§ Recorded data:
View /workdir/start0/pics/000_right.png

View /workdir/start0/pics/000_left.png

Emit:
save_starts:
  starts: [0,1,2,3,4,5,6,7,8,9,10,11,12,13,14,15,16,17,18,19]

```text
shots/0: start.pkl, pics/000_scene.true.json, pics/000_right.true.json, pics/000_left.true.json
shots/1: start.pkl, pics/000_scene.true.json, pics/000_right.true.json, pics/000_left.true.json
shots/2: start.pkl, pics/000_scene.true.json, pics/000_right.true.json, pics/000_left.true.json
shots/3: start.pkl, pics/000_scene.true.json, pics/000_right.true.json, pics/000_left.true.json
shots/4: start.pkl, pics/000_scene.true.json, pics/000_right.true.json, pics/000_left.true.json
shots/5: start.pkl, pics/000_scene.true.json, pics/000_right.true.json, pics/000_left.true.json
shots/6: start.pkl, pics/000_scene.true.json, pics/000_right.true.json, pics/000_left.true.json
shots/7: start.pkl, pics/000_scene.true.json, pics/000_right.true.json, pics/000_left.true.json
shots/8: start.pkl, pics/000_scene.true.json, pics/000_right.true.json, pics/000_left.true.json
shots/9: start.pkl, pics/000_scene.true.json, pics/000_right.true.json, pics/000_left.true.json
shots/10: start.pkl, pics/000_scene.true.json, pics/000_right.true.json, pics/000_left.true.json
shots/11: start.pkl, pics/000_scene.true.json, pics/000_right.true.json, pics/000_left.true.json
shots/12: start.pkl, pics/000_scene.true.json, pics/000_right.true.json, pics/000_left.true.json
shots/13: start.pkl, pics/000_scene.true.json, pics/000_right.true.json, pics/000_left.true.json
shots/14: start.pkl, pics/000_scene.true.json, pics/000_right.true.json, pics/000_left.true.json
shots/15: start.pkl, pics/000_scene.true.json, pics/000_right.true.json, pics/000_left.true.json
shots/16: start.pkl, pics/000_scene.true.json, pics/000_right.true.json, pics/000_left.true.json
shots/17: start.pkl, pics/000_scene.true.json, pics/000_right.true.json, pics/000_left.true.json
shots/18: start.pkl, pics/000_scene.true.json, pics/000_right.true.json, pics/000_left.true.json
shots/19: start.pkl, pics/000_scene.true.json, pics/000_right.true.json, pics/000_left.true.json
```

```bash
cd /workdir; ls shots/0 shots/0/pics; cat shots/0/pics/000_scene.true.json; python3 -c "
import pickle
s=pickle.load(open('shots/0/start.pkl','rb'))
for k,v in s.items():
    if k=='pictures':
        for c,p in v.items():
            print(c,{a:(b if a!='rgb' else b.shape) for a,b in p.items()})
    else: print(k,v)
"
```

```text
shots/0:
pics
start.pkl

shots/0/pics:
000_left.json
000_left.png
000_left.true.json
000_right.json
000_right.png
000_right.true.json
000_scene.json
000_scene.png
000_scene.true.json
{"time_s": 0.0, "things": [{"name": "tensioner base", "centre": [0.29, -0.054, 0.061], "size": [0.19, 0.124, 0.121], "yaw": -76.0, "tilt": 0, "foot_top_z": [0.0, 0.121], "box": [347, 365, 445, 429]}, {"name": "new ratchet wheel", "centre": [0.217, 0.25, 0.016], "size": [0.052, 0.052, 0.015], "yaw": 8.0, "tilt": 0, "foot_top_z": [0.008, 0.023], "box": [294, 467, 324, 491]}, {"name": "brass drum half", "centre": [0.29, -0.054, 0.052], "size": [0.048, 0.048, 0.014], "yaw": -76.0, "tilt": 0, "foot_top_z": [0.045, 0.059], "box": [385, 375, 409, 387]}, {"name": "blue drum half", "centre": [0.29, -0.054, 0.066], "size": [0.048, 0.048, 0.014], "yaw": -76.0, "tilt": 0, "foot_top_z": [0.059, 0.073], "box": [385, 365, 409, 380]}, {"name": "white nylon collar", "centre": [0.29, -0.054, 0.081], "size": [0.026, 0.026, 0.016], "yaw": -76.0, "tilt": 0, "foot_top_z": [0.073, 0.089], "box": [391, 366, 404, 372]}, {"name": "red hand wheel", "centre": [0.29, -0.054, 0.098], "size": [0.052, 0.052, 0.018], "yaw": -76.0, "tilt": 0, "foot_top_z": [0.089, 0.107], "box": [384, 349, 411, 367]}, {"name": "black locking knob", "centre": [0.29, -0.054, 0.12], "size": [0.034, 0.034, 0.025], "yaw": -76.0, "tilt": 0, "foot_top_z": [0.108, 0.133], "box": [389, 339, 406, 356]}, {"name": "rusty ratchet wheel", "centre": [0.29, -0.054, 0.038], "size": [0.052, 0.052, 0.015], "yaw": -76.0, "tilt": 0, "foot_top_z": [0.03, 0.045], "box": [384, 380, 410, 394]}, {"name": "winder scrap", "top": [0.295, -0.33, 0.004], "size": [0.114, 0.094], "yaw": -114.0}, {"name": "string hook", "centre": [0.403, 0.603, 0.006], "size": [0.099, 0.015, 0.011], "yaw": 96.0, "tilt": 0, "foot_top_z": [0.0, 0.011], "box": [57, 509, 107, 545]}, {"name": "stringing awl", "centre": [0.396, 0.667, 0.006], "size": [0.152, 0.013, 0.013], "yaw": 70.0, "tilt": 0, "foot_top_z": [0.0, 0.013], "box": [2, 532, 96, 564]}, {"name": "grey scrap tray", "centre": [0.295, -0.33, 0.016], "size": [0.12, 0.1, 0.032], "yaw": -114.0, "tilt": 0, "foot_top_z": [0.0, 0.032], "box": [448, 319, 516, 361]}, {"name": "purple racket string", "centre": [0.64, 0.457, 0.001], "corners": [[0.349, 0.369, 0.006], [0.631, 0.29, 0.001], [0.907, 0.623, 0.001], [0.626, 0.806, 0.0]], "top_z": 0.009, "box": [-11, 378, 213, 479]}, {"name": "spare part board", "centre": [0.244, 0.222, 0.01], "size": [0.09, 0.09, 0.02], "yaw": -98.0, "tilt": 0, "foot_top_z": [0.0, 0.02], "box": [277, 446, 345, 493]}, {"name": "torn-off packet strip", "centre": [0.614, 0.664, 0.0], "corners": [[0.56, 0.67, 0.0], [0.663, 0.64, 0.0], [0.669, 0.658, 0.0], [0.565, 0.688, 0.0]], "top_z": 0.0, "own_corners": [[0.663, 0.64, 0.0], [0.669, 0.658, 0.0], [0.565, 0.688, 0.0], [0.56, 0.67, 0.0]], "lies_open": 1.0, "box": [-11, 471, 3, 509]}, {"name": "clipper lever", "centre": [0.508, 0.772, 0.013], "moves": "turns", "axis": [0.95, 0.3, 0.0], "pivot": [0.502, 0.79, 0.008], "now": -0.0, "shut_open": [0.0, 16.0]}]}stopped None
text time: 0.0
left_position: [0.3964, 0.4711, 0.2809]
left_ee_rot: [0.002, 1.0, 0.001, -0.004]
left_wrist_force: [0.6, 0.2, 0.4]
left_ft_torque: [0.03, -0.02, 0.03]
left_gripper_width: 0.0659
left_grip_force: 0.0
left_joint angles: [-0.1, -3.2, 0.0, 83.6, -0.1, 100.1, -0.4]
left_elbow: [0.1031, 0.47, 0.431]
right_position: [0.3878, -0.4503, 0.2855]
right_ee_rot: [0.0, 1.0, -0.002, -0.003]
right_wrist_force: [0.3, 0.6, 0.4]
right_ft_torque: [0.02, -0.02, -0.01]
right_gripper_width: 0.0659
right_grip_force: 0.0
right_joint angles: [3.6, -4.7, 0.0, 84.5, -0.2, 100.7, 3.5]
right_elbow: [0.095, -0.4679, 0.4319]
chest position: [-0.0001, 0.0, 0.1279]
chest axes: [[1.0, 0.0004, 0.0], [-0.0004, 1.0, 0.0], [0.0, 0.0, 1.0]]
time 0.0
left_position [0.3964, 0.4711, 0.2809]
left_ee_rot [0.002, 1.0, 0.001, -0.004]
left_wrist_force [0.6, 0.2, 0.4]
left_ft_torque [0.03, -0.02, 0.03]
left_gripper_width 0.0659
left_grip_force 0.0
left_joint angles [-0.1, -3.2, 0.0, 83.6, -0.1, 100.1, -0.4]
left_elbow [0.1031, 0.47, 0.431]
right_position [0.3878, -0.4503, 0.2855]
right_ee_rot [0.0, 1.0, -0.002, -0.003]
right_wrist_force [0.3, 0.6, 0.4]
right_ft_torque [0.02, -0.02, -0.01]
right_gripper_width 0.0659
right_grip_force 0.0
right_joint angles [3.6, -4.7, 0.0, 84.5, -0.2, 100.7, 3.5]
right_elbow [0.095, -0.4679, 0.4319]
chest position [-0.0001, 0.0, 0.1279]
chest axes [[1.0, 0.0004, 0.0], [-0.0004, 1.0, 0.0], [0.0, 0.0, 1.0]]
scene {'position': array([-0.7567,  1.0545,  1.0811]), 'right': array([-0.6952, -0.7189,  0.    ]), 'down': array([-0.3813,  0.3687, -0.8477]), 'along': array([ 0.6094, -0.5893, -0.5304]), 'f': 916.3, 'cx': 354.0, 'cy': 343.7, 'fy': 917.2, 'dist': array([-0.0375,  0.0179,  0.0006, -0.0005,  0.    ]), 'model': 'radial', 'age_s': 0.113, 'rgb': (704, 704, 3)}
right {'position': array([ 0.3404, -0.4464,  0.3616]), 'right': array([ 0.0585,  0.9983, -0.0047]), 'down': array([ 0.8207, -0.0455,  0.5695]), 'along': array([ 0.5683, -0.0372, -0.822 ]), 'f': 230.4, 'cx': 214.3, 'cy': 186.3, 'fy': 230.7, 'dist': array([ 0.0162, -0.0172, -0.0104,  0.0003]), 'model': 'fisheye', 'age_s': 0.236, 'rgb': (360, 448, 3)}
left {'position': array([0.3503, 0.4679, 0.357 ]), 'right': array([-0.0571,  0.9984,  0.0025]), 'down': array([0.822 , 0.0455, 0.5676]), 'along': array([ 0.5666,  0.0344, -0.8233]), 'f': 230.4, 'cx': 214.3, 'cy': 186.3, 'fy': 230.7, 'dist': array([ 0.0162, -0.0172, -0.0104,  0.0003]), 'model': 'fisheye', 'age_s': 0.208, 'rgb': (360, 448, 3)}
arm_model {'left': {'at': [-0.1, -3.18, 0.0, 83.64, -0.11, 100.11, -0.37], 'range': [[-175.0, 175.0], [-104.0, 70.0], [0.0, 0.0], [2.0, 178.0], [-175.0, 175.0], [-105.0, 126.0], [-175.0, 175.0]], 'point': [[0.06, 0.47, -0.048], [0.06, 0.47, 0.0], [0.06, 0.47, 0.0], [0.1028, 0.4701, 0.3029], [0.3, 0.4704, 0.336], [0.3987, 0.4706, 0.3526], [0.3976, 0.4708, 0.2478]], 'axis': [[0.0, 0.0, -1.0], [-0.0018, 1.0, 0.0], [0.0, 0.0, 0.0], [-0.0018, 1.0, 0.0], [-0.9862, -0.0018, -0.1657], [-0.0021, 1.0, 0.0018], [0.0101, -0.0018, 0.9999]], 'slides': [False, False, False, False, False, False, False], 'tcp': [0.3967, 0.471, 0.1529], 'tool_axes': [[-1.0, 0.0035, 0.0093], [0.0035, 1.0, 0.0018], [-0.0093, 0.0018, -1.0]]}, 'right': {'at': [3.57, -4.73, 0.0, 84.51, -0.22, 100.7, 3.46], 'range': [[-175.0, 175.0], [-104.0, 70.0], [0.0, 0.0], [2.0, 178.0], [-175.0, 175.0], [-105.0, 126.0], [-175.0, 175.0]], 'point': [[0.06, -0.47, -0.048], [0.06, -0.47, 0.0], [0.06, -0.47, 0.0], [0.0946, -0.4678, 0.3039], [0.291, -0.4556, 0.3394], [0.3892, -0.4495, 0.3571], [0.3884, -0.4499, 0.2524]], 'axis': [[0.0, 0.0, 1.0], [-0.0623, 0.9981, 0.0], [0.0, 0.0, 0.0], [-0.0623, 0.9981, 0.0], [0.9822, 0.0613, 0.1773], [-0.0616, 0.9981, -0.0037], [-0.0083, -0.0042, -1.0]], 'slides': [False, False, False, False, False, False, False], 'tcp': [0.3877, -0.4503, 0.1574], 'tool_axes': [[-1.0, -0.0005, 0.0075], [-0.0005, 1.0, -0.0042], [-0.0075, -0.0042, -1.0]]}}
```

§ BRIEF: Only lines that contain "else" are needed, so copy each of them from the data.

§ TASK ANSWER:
            print(c,{a:(b if a!='rgb' else b.shape) for a,b in p.items()})
    else: print(k,v)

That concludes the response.